FONTE: Vivian Ortiz, Do UOL, em São Paulo, (http://vivabem.uol.com.br).
A gente vai lá, toma vacina para não sofrer com
os efeitos da gripe e, pronto, quando vemos, já estamos doentes. Como será que
isso é possível? De acordo com Artur Timerman, mestre em infectologia pela USP
e consultor da Condor, tal afirmativa é fruto de um desconhecimento geral. "Como
é composta por partículas de vírus mortos, não existe nenhuma possibilidade de
alguém ficar gripado devido à vacina", garante.
Na verdade, são essas partículas que provocam a
resposta imunológica em nosso organismo, produzindo proteção contra a doença.

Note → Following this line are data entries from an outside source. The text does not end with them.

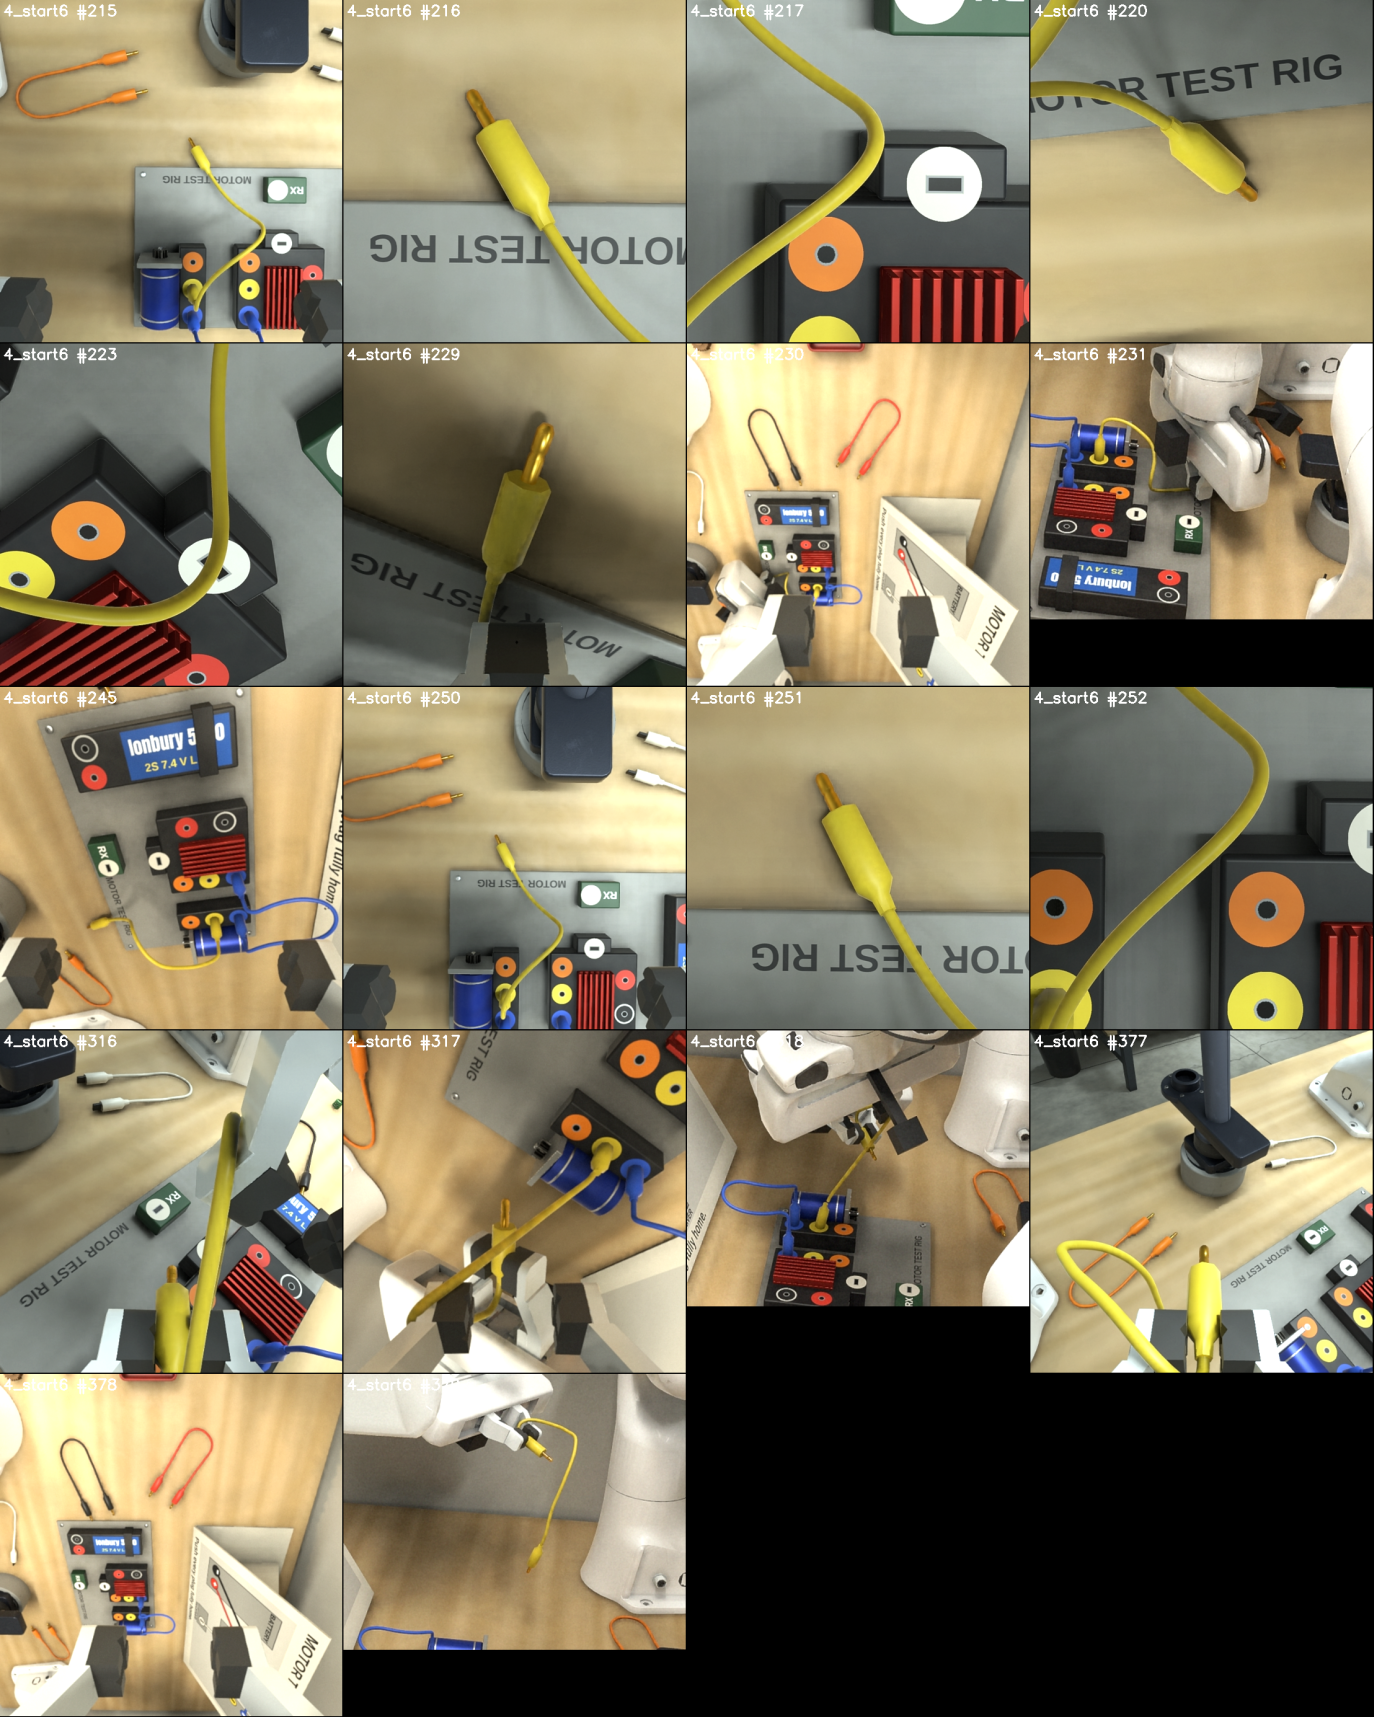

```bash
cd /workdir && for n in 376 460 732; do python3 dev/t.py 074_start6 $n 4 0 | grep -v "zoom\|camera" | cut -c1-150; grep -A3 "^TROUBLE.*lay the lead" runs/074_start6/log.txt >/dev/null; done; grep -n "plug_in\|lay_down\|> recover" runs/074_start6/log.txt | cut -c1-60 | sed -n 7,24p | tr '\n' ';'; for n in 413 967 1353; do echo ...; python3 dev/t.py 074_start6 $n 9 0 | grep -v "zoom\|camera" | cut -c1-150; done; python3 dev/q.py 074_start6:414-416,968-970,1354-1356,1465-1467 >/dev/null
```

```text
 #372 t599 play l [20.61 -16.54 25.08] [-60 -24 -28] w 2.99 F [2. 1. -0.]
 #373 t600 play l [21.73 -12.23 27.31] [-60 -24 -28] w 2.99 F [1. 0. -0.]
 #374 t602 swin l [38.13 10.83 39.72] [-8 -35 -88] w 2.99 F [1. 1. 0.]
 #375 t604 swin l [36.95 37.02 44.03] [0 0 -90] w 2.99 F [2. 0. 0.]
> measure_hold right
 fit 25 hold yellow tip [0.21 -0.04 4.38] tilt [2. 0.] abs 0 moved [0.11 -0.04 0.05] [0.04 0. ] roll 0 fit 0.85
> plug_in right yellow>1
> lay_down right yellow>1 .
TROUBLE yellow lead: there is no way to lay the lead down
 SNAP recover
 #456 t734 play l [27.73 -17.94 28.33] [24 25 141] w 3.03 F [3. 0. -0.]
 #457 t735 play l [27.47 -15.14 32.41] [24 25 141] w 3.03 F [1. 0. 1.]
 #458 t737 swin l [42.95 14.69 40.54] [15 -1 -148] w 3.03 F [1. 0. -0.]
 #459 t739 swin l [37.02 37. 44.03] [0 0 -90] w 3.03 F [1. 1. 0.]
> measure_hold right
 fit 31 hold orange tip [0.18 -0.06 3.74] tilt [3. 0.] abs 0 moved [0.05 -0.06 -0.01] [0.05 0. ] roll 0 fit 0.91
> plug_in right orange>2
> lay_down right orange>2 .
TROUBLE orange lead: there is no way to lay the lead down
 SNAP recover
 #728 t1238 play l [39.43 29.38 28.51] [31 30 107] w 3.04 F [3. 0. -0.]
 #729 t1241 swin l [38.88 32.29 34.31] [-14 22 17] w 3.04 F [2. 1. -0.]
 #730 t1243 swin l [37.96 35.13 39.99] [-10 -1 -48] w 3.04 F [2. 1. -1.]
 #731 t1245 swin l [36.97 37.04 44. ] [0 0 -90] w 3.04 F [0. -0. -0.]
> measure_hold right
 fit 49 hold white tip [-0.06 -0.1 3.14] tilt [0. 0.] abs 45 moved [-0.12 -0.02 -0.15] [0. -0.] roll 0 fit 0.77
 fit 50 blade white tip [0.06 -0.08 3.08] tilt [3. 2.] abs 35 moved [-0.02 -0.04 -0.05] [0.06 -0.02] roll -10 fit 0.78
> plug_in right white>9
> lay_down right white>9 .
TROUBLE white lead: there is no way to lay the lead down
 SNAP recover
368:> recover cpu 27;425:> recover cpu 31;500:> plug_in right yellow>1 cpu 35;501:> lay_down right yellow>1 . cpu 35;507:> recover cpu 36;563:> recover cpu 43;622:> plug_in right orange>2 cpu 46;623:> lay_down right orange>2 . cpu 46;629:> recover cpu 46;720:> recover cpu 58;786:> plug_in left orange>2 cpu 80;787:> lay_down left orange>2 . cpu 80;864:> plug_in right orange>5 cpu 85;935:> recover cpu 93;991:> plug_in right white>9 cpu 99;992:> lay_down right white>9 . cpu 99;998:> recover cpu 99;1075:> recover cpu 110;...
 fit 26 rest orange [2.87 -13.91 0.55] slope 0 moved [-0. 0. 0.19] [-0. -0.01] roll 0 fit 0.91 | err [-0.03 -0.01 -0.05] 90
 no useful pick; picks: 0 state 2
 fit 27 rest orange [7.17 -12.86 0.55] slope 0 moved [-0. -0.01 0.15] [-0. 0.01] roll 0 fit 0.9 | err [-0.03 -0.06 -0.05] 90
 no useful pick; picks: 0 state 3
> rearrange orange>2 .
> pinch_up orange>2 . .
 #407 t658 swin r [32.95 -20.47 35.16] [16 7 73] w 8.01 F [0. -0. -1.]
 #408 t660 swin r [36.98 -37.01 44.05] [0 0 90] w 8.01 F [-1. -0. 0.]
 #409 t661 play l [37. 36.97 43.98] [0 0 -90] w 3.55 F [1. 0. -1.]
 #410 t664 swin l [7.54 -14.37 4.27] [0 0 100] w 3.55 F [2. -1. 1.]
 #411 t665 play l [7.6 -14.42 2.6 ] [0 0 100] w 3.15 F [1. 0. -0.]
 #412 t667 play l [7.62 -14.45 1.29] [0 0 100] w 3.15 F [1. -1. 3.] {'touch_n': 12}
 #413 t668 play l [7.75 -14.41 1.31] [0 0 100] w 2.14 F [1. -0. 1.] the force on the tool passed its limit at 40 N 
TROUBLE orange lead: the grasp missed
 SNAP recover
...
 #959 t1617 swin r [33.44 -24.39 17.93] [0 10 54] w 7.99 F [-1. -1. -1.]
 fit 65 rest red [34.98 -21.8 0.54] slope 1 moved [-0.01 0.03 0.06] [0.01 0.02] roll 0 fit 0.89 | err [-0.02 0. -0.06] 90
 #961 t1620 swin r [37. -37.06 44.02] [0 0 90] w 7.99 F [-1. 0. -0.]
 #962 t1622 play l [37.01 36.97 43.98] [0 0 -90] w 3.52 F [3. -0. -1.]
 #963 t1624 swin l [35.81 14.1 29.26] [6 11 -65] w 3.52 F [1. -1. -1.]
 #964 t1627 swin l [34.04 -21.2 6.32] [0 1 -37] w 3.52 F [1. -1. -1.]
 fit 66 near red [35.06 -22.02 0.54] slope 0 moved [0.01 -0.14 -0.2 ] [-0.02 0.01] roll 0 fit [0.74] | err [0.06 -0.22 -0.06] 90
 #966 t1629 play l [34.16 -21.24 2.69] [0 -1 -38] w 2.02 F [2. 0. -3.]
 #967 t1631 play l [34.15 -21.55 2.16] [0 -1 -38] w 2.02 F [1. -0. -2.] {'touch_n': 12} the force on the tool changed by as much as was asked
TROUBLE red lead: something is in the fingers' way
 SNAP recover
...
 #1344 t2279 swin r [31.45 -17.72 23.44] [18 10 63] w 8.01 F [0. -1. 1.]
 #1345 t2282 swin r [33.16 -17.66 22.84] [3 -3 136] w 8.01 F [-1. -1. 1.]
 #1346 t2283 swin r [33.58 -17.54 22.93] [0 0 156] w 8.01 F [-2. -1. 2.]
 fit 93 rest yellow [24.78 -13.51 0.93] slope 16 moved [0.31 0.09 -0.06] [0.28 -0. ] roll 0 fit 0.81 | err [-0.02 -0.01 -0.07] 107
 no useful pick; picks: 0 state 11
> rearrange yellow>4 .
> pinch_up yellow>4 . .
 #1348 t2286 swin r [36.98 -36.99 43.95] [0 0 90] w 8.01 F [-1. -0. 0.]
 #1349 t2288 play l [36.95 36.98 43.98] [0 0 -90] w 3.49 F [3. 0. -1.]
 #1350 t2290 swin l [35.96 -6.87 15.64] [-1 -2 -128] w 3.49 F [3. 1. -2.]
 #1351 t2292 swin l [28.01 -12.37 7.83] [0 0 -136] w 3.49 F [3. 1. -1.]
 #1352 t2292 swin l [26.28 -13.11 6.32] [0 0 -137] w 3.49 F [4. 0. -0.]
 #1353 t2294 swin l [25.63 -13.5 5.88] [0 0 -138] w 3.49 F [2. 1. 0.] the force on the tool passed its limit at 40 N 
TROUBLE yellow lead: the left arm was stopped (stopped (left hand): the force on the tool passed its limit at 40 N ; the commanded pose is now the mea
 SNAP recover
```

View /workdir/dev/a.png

"O que pode acontecer é a pessoa ser alérgica à algum componente da
fórmula ou estar incubando a gripe e, coincidentemente, tomar a vacina,
manifestando os sintomas depois, que são erroneamente associados à
vacina", diz a infectologista Adreia Maruzo.
Outro detalhe: a proteção ocorre
efetivamente de duas a três semanas após a vacinação. "Ou seja:
nesse período o indivíduo não está efetivamente protegido contra a doença
ainda", explica Reynaldo Quagliato Júnior, pneumologista e professor do
curso de Medicina da Faculdade São Leopoldo Mandic.
A vacina possui efeitos colaterais?
Sim, sendo o mais comum dor e inflamação no local
da injeção. Nos estudos clínicos, os eventos adversos graves foram muito raros.
O que pode ocorrer, mas são incomuns, são sintomas como dor de cabeça, febre,
náuseas, tosse, irritação no olhos e dor muscular. A diferença é a curta
duração, pois passam em dois ou três dias.
Serve para resfriado também?
Não. Gripe e resfriado são doenças
distintas e causadas por vírus diferentes. Contudo, como partilham
vários sintomas, muitos pensam que são a mesma coisa. Além de bastante comuns,
ambas surgem por culpa de vírus e causam coriza, tosse e espirros, também tendo
formas de contágio semelhantes e facilmente transmissíveis de uma pessoa para
outra. Só que as semelhanças terminam por aí.
A gripe é uma infecção mais forte do que o
resfriado, costuma durar menos tempo e apresenta maior taxa de complicações,
como problemas pulmonares e cardíacos. Também pode ser perigosa em idosos,
bebês e pessoas com imunidade baixa. O resfriado, por sua vez, raramente causa
complicações.
Preciso mesmo tomar a vacina todos os
anos?
Sim. Max Igor Banks Lopes, infectologista do
Hospital Santa Catarina, em São Paulo (SP), explica que existe um trabalho de
monitoramento do vírus Influenza, feito pela Organização Mundial da Saúde
(OMS). A ideia é tentar definir qual será a mutação que vai predominar nos
meses de maior transmissão e soltar o padrão para a indústria meses antes, a
tempo da vacina ser produzida.
Mesmo existindo essa "loteria", é muito
importante tomar a vacina anualmente. "Muitos estudos comprovam que ela
diminui os casos graves da gripe, mesmo não dando necessariamente 100% de
proteção", explica o especialista. "Ainda assim, dá uma imunidade
parcial importante: você até pode pegar, mas não será tão grave quanto seria se
estivesse sem a vacina."
Como me livrar logo da gripe?
A melhor forma é investir em uma vida saudável
antes de ser pego pelo vírus. Isso porque, uma vez adquirida a doença, a
evolução vai depender unicamente do sistema imune da pessoa. "Repouso,
alimentação balanceada, hidratação adequada, antitérmicos, antiinflamatórios
costumam fazer um bom trabalho no combate dos sintomas", diz o
infectologista Haroldo Rodrigues.
Já os antibióticos só devem ser tomados somente
com ordem médica, pois são efetivos apenas contra bactérias e não contra vírus.
Até existe um antiviral específico para a gripe --o fosfato de oseltamivir, ou
Tamiflu, que acelera a recuperação e previne complicações. Mas, como a doença
costuma ir embora sozinha depois de uma semana, mais ou menos, o médico acaba
prescrevendo apenas remédios que controlam o mal-estar e outros sintomas.
Ah, também é bom evitar ambientes fechados, lavar
as mãos com frequência, fazer a limpeza adequada dos ambientes e ainda deixá-lo
ventilando. "Todos comportamentos que melhoram a saúde e a qualidade de
vida fazem com que respondamos mais prontamente às viroses e demais
doenças", diz o médico homeopata Roberto Debski.